Although he played in just 85 games, and batted just .232, Nakamura still managed 22 doubles and 12 homers but Orix, whose grasp of right and wrong at the time was extremely poor — just ask Hisashi Iwakuma — decided to use Nakamura’s poor results as an excuse to cut his salary by 60 percent to 80 million yen (roughly $800,000). Nakamura balked and was eventually released.
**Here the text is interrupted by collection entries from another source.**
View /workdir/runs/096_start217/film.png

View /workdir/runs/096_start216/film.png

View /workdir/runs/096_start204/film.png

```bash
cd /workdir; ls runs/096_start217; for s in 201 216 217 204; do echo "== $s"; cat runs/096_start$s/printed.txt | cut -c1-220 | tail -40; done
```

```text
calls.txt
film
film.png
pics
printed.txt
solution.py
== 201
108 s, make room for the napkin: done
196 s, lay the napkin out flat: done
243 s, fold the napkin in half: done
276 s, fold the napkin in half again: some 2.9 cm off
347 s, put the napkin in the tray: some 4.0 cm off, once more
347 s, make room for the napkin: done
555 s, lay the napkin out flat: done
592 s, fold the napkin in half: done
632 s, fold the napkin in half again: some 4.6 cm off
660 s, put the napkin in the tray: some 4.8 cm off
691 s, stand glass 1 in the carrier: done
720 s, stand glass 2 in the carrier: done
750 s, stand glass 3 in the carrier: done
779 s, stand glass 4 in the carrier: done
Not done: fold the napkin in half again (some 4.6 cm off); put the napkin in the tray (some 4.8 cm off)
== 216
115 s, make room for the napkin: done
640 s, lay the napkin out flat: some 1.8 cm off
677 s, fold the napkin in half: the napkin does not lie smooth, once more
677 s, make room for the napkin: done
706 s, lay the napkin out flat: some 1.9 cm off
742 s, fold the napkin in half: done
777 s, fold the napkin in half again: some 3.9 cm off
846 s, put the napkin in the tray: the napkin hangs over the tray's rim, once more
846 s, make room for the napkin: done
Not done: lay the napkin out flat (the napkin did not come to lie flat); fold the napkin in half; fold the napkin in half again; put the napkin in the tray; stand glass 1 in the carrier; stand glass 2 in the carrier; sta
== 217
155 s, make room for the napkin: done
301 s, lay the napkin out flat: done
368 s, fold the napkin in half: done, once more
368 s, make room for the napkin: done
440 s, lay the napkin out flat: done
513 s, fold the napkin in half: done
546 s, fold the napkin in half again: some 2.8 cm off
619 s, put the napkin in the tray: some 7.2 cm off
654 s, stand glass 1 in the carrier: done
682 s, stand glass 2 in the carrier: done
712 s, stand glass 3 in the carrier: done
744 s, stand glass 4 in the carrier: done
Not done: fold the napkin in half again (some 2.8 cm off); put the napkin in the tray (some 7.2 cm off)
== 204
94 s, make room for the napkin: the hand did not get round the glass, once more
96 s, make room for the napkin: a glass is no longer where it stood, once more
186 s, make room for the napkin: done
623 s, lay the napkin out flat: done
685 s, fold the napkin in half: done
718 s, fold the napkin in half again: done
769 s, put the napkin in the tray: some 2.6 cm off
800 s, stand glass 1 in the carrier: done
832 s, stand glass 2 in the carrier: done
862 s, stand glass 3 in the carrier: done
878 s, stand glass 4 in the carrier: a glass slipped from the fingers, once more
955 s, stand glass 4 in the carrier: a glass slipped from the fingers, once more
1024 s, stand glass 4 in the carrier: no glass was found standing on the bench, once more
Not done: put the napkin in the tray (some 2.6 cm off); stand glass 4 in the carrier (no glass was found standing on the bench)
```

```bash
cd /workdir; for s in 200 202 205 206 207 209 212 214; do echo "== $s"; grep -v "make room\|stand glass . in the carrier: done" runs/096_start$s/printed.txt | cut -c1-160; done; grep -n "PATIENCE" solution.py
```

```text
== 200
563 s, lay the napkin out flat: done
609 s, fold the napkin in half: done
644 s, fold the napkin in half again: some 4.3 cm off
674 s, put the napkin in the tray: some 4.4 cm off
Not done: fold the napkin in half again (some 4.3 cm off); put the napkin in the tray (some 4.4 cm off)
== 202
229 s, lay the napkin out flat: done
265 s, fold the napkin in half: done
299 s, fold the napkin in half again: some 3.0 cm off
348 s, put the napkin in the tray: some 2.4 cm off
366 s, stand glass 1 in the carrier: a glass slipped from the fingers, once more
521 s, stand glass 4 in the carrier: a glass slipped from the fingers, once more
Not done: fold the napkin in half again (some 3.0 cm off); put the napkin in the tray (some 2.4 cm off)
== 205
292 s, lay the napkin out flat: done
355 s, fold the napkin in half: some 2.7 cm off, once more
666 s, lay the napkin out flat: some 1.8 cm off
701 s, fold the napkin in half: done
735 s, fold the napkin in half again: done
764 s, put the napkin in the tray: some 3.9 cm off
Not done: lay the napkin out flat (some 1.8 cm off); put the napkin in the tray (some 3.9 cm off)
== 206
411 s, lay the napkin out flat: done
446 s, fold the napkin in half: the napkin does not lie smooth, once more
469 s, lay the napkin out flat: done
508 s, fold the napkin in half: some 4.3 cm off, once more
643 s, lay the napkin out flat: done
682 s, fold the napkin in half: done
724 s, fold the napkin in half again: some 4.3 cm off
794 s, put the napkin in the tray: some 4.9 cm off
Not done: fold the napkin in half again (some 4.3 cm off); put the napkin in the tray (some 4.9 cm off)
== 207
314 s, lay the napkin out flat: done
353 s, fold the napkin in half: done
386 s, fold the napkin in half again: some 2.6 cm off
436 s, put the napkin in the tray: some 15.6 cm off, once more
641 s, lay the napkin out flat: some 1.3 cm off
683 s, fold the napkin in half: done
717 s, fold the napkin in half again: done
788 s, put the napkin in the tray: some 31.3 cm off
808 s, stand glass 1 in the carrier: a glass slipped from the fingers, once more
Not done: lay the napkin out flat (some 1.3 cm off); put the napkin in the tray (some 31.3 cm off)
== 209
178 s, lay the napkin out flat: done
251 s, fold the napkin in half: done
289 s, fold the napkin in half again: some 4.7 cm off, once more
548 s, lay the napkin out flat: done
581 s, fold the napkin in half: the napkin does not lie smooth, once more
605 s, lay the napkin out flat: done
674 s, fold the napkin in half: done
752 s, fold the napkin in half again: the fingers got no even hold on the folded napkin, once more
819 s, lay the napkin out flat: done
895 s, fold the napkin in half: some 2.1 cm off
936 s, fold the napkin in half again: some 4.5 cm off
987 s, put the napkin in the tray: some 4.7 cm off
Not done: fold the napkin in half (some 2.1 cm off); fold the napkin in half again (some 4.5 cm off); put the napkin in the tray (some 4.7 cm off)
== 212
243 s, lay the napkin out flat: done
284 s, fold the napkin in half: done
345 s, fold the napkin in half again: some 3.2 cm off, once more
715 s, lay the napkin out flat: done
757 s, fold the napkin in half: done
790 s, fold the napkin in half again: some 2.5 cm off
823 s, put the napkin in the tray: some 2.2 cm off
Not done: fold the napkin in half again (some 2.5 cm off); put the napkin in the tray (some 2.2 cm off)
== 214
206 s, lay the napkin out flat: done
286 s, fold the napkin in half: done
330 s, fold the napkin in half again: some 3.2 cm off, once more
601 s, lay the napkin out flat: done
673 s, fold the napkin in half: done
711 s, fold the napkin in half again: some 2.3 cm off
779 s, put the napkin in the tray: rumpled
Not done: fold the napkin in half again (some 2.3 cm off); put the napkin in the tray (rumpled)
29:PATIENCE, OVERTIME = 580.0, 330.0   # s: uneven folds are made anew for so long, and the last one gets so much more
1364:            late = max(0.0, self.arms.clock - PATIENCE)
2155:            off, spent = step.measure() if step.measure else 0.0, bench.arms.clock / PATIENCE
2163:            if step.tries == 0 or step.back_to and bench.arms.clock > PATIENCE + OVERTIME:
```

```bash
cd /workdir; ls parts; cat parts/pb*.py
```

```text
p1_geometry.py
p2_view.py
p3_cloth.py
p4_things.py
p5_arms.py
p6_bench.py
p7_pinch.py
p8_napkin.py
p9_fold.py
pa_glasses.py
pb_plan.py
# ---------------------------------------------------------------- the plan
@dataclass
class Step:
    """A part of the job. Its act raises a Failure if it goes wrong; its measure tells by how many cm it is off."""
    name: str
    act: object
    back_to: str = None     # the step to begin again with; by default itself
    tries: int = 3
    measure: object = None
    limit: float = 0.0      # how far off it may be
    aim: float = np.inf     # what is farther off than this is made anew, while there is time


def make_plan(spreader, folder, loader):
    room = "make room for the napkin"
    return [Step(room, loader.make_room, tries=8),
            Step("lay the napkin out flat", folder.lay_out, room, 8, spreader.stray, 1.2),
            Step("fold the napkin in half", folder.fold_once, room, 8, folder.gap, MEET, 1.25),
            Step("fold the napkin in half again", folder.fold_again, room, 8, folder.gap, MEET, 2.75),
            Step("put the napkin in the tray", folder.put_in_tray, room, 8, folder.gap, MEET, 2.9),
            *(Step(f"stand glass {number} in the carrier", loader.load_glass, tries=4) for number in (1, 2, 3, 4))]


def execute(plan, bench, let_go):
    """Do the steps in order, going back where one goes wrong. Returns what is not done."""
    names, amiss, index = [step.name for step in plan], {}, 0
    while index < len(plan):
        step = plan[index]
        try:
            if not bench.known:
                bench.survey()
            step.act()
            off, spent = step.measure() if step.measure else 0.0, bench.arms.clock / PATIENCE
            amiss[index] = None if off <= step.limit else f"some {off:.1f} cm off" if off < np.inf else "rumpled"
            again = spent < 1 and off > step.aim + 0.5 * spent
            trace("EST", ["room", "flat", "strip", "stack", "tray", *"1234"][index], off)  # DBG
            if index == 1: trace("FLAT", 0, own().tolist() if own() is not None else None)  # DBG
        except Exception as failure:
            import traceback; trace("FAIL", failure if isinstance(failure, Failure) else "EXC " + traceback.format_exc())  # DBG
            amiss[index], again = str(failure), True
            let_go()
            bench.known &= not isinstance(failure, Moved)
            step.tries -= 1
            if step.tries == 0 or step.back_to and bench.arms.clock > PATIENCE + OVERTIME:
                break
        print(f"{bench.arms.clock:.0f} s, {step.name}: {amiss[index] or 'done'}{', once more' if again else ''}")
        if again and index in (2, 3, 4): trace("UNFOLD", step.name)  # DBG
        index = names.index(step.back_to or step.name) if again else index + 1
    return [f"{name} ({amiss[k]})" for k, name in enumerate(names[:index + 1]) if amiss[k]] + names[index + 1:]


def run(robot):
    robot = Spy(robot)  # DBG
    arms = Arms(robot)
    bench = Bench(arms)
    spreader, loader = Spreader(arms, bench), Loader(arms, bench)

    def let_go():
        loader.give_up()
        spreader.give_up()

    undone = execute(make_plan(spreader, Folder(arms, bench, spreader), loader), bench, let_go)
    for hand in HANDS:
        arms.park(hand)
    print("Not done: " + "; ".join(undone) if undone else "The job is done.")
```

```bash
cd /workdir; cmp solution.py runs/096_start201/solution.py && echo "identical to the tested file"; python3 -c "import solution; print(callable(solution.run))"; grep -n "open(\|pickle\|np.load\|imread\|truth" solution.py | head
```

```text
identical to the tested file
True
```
Eleven clubs — even those that had vacancies or issues at first or third that Nakamura might fill — showed no interest in even giving him a tryout. The exception was the club managed by Nippon Professional Baseball’s biggest iconoclast, Hiromitsu Ochiai, whose Chunichi Dragons gave Nakamura a tryout and signed him to an “ikusei” developmental contract. When Nakamura tore it up in the spring, he got a standard deal from the Dragons and at season’s end was the MVP of the Dragons’ first Japan Series championship since 1954.

His ikusei contract with the Dragons was for 4 million yen, and he was bumped up to 6 million yen upon receiving his standard contract. NPB rules require players on 28-man active rosters to be paid a pro-rated minimum of 10 million yen, so Nakamura ended up earning close to $100,000 in his first season with Chunichi.

Nakamura played another season for the Dragons, two more for Rakuten, and finished with 2,101 career hits after four seasons with the DeNA BayStars. Because of his longevity,  with 2,267 games and 404 career homers, he is a decent bet to make it into the Hall of Fame, perhaps in the same class with Atsunori Inaba of the Fighters, both of whom had somewhat longer careers than Tatsunori Hara, whose tenure on the players ballot just expired and who barely missed selection.

If Nakamura does make it in, and takes two or three years to get enough votes, there is a possibility that he will go into the Hall in the same class with Suzuki. With Tomoaki Kanemoto and Suzuki both locks as a future Hall of Famers, Nakamura’s induction would give the fourth round of Japan’s 1991 amateur draft three Hall of Famers. The one who won’t make it, although he will get some votes, and the reason I have referred to them as the Fab Four is former Hanshin Tigers outfielder Shinjiro Hiyama.